ROCKET LAB AWARDED $90M CONTRACT TO BUILD GEO SATELLITES HOSTING SPACE DOMAIN AWARENESS PAYLOAD FOR

Friday, May 22, 2026
LONG BEACH, Calif - Rocket Lab Corporation announced it has been awarded a $90 million contract by the U.S. Space Force's Space Systems Command (SSC) to design, manufacture, integrate, and operate two geostationary (GEO) satellites hosting the Heimdall space domain awareness (SDA) payload. The award represents Rocket Lab's first satellite production program for geostationary orbit and extends the Company's vertically integrated mission model into a new orbital regime. Rocket Lab will serve as prime contractor and end-to-end mission provider, responsible for spacecraft design and manufacture, integration of the in-house Heimdall optical payload produced by Rocket Lab Optical Systems, launch integration onto a government-furnished launch vehicle, and on-orbit operations for up to five years following commissioning. The two satellites will be built on Rocket Lab's Lightning bus, adapted for the thermal, radiation, propulsion, and station-keeping demands of GEO. Lightning is currently in production across multiple national security programs, including SDA's Tranche 2 Transport Layer-Beta (T2TL-Beta) and Tranche 3 Tracking Layer (T3TRK), as well as commercial constellations.
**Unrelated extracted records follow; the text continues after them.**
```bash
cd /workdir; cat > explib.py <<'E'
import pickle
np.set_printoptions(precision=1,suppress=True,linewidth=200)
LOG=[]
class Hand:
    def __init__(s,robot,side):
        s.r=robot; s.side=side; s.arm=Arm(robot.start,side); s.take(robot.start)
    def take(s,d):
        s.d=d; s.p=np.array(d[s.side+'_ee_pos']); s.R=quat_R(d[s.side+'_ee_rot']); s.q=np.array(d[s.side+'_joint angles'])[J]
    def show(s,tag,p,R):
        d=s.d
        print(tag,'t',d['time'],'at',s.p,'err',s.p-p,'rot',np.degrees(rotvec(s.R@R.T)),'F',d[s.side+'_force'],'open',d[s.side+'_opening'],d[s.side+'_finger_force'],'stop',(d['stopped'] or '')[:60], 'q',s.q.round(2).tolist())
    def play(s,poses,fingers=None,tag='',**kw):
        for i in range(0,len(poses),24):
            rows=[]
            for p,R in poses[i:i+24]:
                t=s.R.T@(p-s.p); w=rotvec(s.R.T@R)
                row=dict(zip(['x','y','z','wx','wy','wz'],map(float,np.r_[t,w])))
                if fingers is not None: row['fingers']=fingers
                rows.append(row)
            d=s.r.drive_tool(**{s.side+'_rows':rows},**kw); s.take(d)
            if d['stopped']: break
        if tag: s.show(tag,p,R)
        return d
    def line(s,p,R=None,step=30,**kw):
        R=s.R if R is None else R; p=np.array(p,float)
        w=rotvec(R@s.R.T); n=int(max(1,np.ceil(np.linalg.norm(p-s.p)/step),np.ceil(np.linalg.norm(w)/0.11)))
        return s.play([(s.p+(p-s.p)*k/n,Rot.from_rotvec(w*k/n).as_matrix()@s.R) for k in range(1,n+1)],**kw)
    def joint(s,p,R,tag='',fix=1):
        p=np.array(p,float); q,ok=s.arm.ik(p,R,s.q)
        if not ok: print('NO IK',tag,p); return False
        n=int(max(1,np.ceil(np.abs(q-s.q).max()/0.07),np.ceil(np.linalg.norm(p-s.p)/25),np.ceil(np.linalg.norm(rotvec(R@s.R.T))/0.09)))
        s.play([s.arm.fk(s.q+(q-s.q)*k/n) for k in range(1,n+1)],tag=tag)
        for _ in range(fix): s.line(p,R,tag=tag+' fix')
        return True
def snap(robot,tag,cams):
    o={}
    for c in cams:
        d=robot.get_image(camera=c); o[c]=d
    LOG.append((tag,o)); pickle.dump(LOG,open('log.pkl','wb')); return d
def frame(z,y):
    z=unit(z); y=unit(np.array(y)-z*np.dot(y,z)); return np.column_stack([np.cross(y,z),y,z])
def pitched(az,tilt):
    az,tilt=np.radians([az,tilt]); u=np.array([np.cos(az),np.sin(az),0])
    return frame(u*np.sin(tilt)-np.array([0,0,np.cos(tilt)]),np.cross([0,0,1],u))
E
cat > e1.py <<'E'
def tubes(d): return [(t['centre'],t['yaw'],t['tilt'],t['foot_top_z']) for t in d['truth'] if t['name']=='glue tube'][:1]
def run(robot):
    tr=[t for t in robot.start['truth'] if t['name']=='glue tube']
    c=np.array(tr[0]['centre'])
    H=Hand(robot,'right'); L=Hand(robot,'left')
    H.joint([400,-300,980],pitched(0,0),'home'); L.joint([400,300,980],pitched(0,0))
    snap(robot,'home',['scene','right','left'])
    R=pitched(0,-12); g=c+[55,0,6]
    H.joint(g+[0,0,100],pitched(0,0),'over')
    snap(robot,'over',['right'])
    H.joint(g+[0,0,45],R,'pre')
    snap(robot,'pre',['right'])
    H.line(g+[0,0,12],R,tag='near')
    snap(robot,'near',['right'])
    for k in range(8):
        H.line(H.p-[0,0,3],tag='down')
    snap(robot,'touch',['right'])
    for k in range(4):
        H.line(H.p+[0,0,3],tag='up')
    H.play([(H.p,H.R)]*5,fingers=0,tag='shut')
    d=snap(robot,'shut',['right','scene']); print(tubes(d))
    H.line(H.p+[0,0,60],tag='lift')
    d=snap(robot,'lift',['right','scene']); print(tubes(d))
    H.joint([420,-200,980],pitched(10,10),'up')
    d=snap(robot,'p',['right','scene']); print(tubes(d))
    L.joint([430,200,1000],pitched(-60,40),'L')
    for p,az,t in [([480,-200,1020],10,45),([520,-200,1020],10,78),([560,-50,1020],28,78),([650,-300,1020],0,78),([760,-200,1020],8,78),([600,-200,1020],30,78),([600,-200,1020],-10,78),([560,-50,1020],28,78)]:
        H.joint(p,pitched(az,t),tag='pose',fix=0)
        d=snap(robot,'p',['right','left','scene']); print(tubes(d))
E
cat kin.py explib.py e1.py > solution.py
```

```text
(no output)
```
The GEO configuration extends that production heritage while preserving the manufacturing efficiencies and supply chain advantages of Rocket Lab's vertically integrated approach. The contract builds on the success of a Space Systems Command program that began with the prototype development of two Heimdall space-based payloads originally awarded to GEOST, which Rocket Lab acquired in 2025 and integrated as Rocket Lab Optical Systems. The prototype phase developed two Heimdall payloads as small, low-cost electro-optical sensors designed to be hosted on satellites in geosynchronous orbit, augmenting the Space Force's ability to maintain custody of objects in the GEO belt. The new $90 million award transitions the program from payload prototyping to operational space vehicle delivery. Rocket Lab will perform spacecraft assembly, integration, and test at its Long Beach, California Spacecraft Production Complex, with payload delivery from Rocket Lab Optical Systems and mission operations conducted from Rocket Lab facilities following launch.